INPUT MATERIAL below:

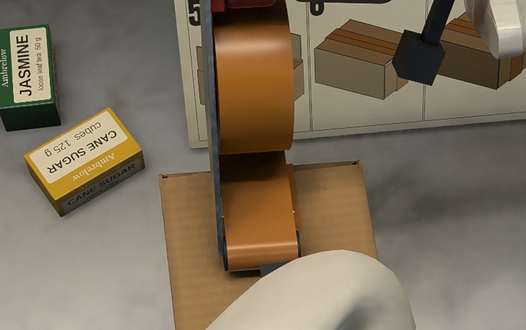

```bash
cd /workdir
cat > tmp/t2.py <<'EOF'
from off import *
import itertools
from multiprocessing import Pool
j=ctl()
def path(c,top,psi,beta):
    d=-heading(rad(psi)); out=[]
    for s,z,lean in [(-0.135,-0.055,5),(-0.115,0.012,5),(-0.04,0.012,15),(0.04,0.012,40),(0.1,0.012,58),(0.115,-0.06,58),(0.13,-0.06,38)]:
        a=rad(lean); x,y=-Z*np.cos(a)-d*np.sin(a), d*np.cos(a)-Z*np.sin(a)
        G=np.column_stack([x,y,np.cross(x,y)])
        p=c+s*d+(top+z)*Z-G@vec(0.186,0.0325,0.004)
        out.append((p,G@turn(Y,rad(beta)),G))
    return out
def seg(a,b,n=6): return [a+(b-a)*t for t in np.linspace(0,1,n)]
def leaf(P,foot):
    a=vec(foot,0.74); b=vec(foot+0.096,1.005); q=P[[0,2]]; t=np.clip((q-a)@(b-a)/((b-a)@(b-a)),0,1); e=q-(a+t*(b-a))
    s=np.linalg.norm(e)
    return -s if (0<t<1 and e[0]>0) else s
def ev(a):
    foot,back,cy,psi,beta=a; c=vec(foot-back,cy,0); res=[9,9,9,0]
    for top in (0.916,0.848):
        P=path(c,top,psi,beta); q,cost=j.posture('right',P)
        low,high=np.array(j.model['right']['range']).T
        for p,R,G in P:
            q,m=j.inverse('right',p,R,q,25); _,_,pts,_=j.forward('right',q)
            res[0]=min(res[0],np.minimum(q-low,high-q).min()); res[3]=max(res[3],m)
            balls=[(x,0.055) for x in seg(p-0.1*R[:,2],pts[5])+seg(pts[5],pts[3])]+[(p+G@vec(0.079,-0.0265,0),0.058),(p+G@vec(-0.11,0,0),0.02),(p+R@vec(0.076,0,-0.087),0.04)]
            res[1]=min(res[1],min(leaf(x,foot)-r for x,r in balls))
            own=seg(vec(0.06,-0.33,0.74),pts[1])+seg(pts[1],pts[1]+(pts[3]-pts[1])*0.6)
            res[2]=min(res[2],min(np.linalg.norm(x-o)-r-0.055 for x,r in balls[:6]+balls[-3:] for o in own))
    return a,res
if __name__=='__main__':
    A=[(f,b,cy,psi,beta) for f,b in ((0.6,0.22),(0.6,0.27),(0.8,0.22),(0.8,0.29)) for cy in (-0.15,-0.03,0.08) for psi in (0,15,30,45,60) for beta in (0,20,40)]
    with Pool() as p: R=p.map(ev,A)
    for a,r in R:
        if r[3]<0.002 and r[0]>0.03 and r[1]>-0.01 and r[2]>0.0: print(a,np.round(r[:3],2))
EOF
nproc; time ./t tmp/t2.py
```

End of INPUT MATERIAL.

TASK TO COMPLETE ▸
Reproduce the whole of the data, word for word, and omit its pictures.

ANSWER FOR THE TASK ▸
```bash
cd /workdir
cat > tmp/t2.py <<'EOF'
from off import *
import itertools
from multiprocessing import Pool
j=ctl()
def path(c,top,psi,beta):
    d=-heading(rad(psi)); out=[]
    for s,z,lean in [(-0.135,-0.055,5),(-0.115,0.012,5),(-0.04,0.012,15),(0.04,0.012,40),(0.1,0.012,58),(0.115,-0.06,58),(0.13,-0.06,38)]:
        a=rad(lean); x,y=-Z*np.cos(a)-d*np.sin(a), d*np.cos(a)-Z*np.sin(a)
        G=np.column_stack([x,y,np.cross(x,y)])
        p=c+s*d+(top+z)*Z-G@vec(0.186,0.0325,0.004)
        out.append((p,G@turn(Y,rad(beta)),G))
    return out
def seg(a,b,n=6): return [a+(b-a)*t for t in np.linspace(0,1,n)]
def leaf(P,foot):
    a=vec(foot,0.74); b=vec(foot+0.096,1.005); q=P[[0,2]]; t=np.clip((q-a)@(b-a)/((b-a)@(b-a)),0,1); e=q-(a+t*(b-a))
    s=np.linalg.norm(e)
    return -s if (0<t<1 and e[0]>0) else s
def ev(a):
    foot,back,cy,psi,beta=a; c=vec(foot-back,cy,0); res=[9,9,9,0]
    for top in (0.916,0.848):
        P=path(c,top,psi,beta); q,cost=j.posture('right',P)
        low,high=np.array(j.model['right']['range']).T
        for p,R,G in P:
            q,m=j.inverse('right',p,R,q,25); _,_,pts,_=j.forward('right',q)
            res[0]=min(res[0],np.minimum(q-low,high-q).min()); res[3]=max(res[3],m)
            balls=[(x,0.055) for x in seg(p-0.1*R[:,2],pts[5])+seg(pts[5],pts[3])]+[(p+G@vec(0.079,-0.0265,0),0.058),(p+G@vec(-0.11,0,0),0.02),(p+R@vec(0.076,0,-0.087),0.04)]
            res[1]=min(res[1],min(leaf(x,foot)-r for x,r in balls))
            own=seg(vec(0.06,-0.33,0.74),pts[1])+seg(pts[1],pts[1]+(pts[3]-pts[1])*0.6)
            res[2]=min(res[2],min(np.linalg.norm(x-o)-r-0.055 for x,r in balls[:6]+balls[-3:] for o in own))
    return a,res
if __name__=='__main__':
    A=[(f,b,cy,psi,beta) for f,b in ((0.6,0.22),(0.6,0.27),(0.8,0.22),(0.8,0.29)) for cy in (-0.15,-0.03,0.08) for psi in (0,15,30,45,60) for beta in (0,20,40)]
    with Pool() as p: R=p.map(ev,A)
    for a,r in R:
        if r[3]<0.002 and r[0]>0.03 and r[1]>-0.01 and r[2]>0.0: print(a,np.round(r[:3],2))
EOF
nproc; time ./t tmp/t2.py
```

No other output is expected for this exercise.